Bisnis.com, JAKARTA – Konfederasi Serikat Pekerja Nusantara (KSPN) di PT Sri Rejeki Isman Tbk. (SRIL) atau Sritex Group mengungkap buruh pabrik yang dirumahkan bertambah menjadi 3.500 pekerja lantaran krisis bahan baku sejak perusahaan diputus pailit.
Koordinator Serikat Pekerja Sritex Group, Slamet Kaswanto mengatakan jumlahny bertambah dari sebelumnya 2.500 buruh pada pertengahan November lalu. Hingga saat ini pihaknya belum melihat titik terang penyelesaian polemik Sritex.
“Sudah bertambah karena 3500-an buruh [dirumahkan] karena bahan baku sudah pada habis, kapas habis,” kata Slamet kepada Bisnis, dikutip Senin (9/12/2024).
Perusahaan tekstil tersebut masih menunggu hasil pengajuan kasasi yang dimohonkan kepada Mahkamah Agung (MA) pada 25 Oktober 2024 untuk membatalkan putusan pailit. Pasalnya, perusahaan masih berproduksi memenuhi pesanan pasar.

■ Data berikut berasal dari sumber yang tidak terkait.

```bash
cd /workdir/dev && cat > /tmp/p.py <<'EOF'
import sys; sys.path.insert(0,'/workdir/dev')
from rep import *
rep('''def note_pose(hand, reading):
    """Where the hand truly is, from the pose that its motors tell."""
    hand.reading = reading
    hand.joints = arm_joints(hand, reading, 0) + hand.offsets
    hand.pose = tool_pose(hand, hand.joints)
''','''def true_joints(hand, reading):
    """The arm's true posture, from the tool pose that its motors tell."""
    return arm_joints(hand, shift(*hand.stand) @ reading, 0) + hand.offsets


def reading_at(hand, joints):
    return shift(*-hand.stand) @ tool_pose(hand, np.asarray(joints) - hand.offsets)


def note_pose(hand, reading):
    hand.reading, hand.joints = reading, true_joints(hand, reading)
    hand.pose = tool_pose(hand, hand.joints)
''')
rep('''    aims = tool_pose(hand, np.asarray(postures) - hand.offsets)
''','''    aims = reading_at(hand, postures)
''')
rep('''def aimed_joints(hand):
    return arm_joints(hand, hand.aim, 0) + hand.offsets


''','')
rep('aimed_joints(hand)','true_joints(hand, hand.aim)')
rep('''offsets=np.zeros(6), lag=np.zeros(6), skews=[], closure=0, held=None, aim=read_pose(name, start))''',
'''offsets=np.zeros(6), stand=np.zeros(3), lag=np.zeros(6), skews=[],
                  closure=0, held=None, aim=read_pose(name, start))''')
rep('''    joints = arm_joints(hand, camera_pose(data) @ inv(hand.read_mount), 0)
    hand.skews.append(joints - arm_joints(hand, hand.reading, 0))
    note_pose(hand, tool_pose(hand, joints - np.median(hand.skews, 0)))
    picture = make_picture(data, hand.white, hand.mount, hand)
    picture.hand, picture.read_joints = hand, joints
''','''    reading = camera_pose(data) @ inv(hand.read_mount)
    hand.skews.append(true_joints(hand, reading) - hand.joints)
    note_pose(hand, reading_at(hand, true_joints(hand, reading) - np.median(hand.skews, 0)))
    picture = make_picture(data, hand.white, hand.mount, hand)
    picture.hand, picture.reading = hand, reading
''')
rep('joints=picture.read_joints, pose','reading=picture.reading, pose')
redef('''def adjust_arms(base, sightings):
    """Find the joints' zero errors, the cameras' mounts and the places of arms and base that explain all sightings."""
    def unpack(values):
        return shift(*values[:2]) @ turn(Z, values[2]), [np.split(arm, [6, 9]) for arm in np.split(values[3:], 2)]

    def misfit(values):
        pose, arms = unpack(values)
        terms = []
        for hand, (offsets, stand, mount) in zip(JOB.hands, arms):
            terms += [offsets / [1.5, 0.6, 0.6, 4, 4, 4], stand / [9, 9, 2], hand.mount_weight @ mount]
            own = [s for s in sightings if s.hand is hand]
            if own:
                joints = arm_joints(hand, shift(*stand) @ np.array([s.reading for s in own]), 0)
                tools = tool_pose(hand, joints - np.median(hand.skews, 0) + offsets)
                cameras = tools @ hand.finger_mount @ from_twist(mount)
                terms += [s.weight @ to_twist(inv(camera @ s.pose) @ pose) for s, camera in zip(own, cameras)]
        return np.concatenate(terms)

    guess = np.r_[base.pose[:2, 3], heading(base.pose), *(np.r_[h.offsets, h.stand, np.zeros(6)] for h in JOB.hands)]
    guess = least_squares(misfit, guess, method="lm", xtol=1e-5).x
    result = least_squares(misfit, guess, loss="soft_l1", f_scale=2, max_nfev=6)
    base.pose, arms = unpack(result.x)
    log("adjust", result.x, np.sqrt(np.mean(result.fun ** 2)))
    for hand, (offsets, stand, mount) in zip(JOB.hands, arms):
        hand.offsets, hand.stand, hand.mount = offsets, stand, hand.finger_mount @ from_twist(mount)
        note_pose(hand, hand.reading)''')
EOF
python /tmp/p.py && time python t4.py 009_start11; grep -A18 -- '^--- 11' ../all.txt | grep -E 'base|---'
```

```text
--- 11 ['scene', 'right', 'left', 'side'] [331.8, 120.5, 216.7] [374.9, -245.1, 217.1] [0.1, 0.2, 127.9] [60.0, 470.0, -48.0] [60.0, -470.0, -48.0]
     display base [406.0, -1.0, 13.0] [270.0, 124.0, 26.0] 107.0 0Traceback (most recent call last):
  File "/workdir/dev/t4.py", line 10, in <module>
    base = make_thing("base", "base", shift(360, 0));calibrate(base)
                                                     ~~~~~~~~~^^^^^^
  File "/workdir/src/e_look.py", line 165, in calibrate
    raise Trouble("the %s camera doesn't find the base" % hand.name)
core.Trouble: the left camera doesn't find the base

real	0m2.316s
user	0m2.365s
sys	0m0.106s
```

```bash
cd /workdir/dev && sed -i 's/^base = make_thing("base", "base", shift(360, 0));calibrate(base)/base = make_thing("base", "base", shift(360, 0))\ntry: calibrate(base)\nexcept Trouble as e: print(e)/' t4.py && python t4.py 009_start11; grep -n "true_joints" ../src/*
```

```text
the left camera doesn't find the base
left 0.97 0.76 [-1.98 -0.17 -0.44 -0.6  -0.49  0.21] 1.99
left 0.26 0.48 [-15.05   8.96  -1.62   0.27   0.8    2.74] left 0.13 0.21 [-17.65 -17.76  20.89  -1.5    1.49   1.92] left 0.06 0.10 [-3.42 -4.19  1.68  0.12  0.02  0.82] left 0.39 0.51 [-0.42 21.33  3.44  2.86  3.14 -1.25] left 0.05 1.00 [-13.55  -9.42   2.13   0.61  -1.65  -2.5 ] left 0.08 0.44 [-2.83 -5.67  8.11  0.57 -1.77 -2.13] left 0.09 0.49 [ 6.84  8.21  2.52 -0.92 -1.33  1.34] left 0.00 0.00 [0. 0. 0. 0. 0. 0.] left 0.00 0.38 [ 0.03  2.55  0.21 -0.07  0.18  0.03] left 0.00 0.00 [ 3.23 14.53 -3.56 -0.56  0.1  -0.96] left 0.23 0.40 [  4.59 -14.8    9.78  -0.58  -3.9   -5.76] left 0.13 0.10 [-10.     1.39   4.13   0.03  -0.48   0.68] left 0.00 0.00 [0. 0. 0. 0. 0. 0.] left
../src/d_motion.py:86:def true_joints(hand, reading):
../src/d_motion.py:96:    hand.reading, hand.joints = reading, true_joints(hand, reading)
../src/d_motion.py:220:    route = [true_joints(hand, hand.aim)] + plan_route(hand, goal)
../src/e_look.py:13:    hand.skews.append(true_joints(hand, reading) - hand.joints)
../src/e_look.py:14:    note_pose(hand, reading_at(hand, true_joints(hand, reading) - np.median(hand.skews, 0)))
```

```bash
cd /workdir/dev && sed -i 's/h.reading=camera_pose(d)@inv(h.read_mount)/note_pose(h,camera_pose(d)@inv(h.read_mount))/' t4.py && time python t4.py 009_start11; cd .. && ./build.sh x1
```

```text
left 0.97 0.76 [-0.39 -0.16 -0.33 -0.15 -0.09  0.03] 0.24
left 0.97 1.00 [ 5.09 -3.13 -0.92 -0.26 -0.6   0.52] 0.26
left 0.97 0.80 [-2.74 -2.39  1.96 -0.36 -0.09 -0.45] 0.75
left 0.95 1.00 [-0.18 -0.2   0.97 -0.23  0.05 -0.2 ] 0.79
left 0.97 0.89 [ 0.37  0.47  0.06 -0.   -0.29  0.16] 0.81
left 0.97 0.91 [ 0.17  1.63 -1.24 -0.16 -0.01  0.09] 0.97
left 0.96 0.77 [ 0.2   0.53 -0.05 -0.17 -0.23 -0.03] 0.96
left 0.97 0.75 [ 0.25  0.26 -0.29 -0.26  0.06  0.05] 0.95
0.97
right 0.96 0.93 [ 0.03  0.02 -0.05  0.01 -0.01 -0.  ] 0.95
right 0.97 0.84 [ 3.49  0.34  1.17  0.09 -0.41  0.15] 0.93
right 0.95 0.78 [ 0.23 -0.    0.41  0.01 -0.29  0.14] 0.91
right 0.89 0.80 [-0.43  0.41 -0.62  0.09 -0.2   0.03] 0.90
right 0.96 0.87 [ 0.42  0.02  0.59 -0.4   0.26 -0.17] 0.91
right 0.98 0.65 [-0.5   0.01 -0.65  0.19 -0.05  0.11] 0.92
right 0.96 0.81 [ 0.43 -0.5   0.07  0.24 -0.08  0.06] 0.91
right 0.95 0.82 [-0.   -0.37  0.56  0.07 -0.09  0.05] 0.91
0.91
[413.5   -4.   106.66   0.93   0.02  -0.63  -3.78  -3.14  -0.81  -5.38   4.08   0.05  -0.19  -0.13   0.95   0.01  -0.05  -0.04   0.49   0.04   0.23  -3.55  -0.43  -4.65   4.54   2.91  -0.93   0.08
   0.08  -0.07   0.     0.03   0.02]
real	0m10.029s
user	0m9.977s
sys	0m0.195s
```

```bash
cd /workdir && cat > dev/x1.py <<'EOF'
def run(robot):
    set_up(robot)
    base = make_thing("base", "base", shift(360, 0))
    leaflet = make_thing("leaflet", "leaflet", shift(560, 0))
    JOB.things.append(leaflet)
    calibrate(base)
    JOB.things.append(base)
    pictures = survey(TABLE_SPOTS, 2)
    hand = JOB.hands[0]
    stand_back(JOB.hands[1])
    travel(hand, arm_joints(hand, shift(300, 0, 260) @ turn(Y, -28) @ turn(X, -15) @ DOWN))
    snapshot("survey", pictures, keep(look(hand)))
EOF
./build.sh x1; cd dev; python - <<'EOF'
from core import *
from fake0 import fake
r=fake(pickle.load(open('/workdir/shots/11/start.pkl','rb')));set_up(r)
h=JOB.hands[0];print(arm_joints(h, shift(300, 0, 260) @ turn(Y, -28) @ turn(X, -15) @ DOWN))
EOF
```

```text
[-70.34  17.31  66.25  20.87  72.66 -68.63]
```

Stastus pailit Sritex membuat aktivitas perdagangan dibekukan. Sritex telah mendapat dukungan dari pemerintah untuk mendapatkan going concern atau kelangsungan usaha. Namun, hal tersebut terganjal oleh pihak kurator.
Slamet menerangkan bahwa sikap kurator tidak kooperatif dan mangkir dalam agenda mediasi bersama Wakil Menteri Ketenagakerjaan (Wamenaker) Immanuel Ebenezer Gerungan dan pihak Sritex pekan lalu.
Baca Juga
"Wamenaker bersedia menjadi mediator antara perusahaan dengan kurator berbicara mengenai going concern ini, atas permintaan kurator. Namun, rencana mediasi tersebut batal dikarenakan kurator sendiri yang membatalkan," jelasnya.
Slamet beserta ribuan pekerja Sritex sangat kecewa kepada kurator karena dinilai mempermainkan nasib karyawan yang menggantungkan nasib nya pada pekerjaan di pabrik.
"Nasib puluhan ribu karyawan dipermainkan begitu saja tanpa ada merasa tanggung jawabnya dan kami ingin menyampaikan kepada pemerintah, untuk lebih serius lagi memikirkan kelangsungan kerja kami," tuturnya.
Slamet menegaskan, pemerintah memang sudah menunjukkan upaya untuk membantu karyawan Sritex, namun kesejahteraan kerja belum dirasakan oleh karyawan keseleruhan akibat kepailitan.
Sementara itu, manajemen Sritex telan berupaya mengajukan kasasi ke MA untuk membatalkan putusan Pailit PN Semarang dan meminta kepada kurator serta hakim pengawas yang ditunjuk PN Semarang untuk memberikan izin going concern agar perusahaan tetap bisa melakukan aktivitas seperti biasa.
Faktanya, pada hari ke 45 sejak putusan pailit, tanda-tanda dukungan tidak terjadi. Slamet menuturkan bahwa baku di pabrik sudah berangsur habis, mesin banyak yang berhenti, produksi berhenti dan karyawan nasibnya tidak jelas.
"Belum lagi informasi yg kami terima bahwa rekening bank telah diblokir kurator. Lantas bagaimana dengan pembayaran gaji kami?" ujarnya.
Terlebih, terdapat ancaman pemutusan listrik PLN karena tidak bisa membayar akibat rekening perusahaan di blokir kurator. Kondisi ini menambah kekecewaan.
Dia pun cemas apabila tidak ada perbaikan, maka bukan tak mungkin akhir tahun 2024 ini di masa awal pemerintahan prabowo akan menjadi kelam karena bertambahnya kasus PHK akibat ketidakberdayaan negara terhadap oknum yang bermain untuk menghancurkan industri atas nama hukum.